Revenue from trading in bonds and other products at Deutsche Bank jumped an annual 67 percent in the third quarter to 2.5 billion euros. That beat the average estimate of six analysts of 2 billion euros. Revenue from equities trading rose 67 percent to 642 million euros.

The lender has completed about 1,200 of the 1,500 job cuts at its investment bank and related areas as of the end of September, Stefan Krause, the company’s chief financial officer, said today on a conference call with analysts. It will wrap up the majority of its remaining headcount reduction by the end of the year, he said.

Savings Goal

The bank, which is cutting a total of 1,993 jobs, has said it will incur 4 billion euros in costs to achieve annual targeted savings of 4.5 billion euros by 2015.

Banks across Europe are firing staff and reviewing businesses as the sovereign-debt crisis reduces trading and rising capital demands weigh on profitability.

The company, which earned 45 percent of its revenue from investment banking last year, took 320 million euros in restructuring charges in the third quarter out of 600 million euros slated for the second half, according to the statement.

Deutsche Bank said today that it has received requests for information from regulatory agencies concerning its processing of U.S. dollar payment orders through U.S. institutions for parties from countries subject to U.S. embargo laws. The bank is cooperating with the requests, according to the statement.

Court Costs

Expenses from litigation rose to 289 million euros in the third quarter from 180 million in the same period a year earlier, the company’s filings show. Deutsche Bank left its estimate for potential litigation losses for which it hasn’t set aside provisions at 2.5 billion euros at the end of September, unchanged from three months earlier.

The company is among four European banks being investigated by U.S. authorities for alleged violations involving oil trading and Iran, an attorney with knowledge of the matter said in September on condition of anonymity.

Lawsuits will occupy the company for “quite a while,” Krause said today.

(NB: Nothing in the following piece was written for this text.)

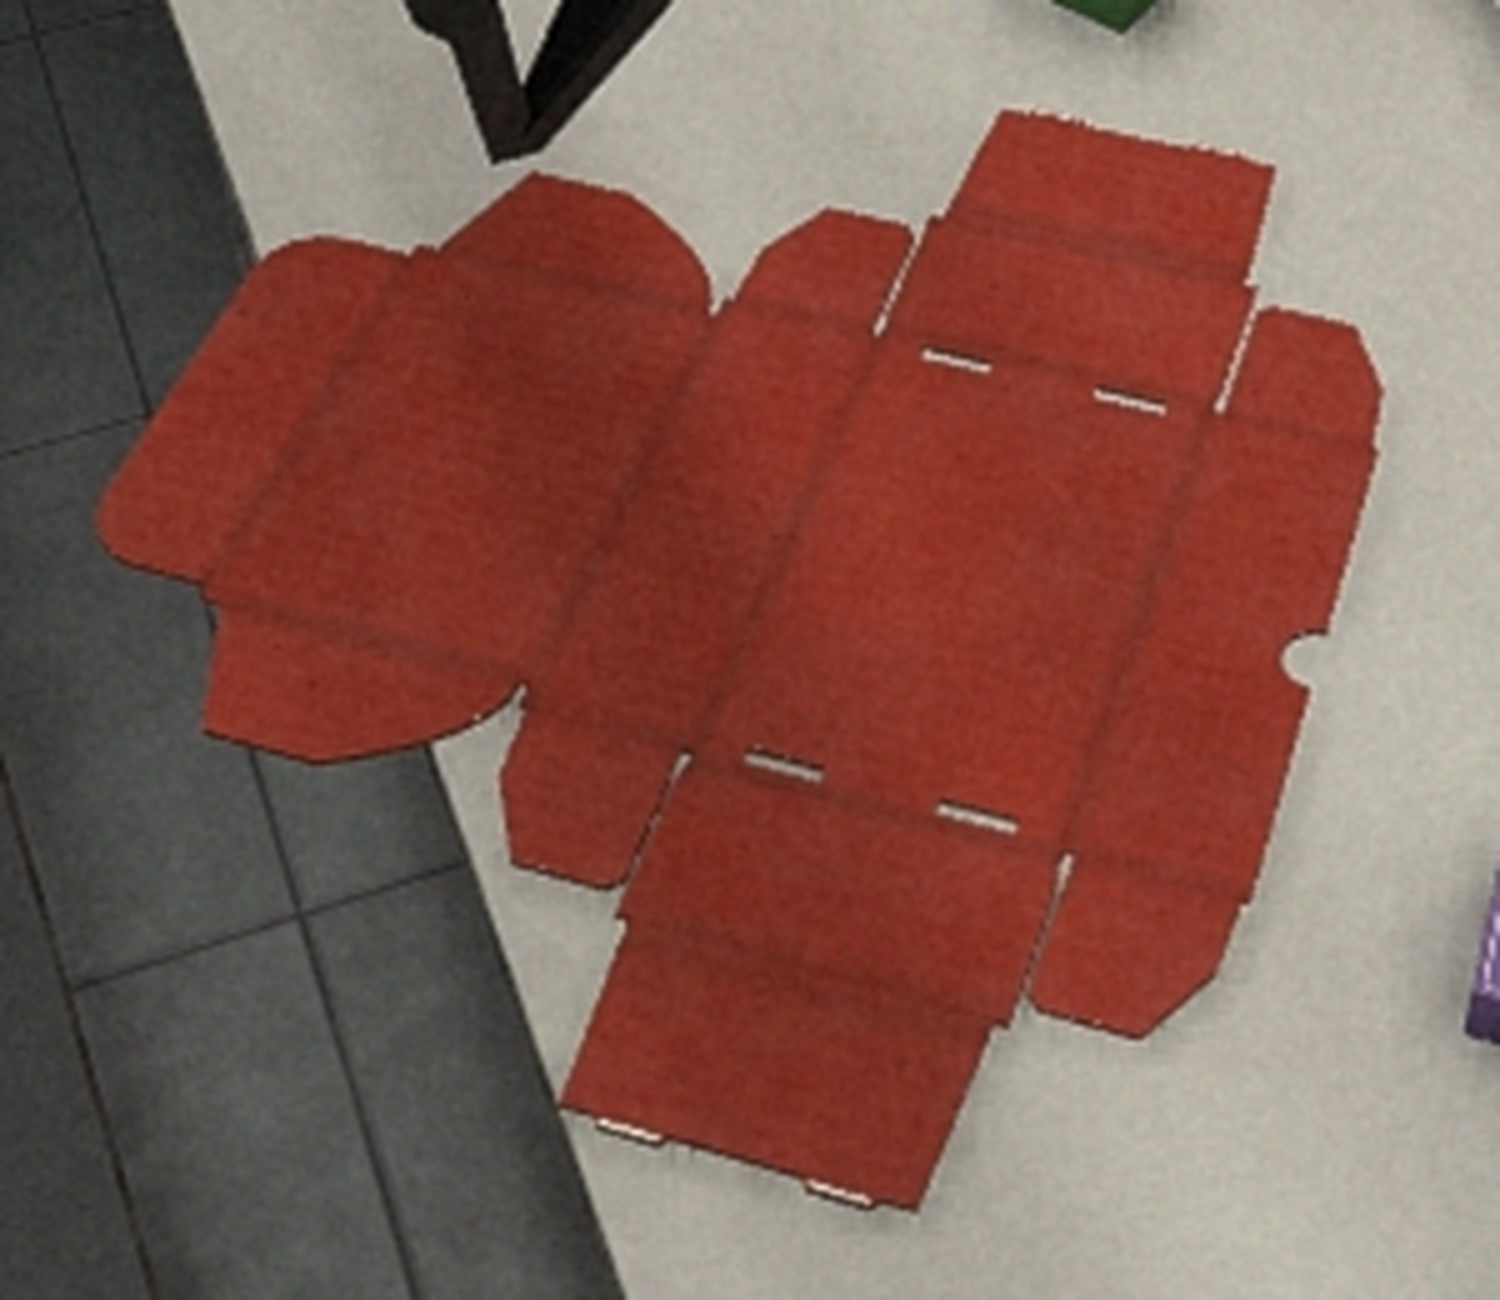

Deutsche Bank’s core tier 1 capital ratio climbed 57 basis points, or 0.57 percentage point, to 10.7 percent in September from the previous quarter, according to the earnings statement. That means “we are on track to achieve our Basel III capital ambitions,” Juergen Fitschen and Anshu Jain, co-chief executive officers, said in an e-mail today.

Last Place

The German bank was the least capitalized of Europe’s four biggest investment banks at the end of June, data compiled by Bloomberg Industries show. The 10.7 percent ratio may still place Deutsche Bank last in that ranking. Barclays Plc, which had a ratio of 10.9 percent at the end of June, reports third- quarter earnings tomorrow.

Deutsche Bank’s capital levels are still “weak” and the gap with its competitors is widening, JPMorgan Chase & Co. analysts Kian Abouhossein and Amit Ranjan wrote in an e-mailed report.

The “probability of Deutsche Bank issuing new capital through an indirect capital raise of issuing performance related shares is increasing,” the London-based analysts wrote.

Net interest income was 3.72 billion euros in the third quarter compared with 4.3 billion euros a year ago and an average estimate among seven analysts of 4 billion euros.

German lenders face “intense competition and low interest rates are causing margin pressure,” Moody’s Investors Service said on Oct. 19.

Deutsche Bank’s pretax profit at its private and business clients unit rose to 492 million euros in the third quarter from 310 million euros a year ago on gains from asset sales. That beat the 329 million-euro average estimate of nine analysts surveyed by Bloomberg.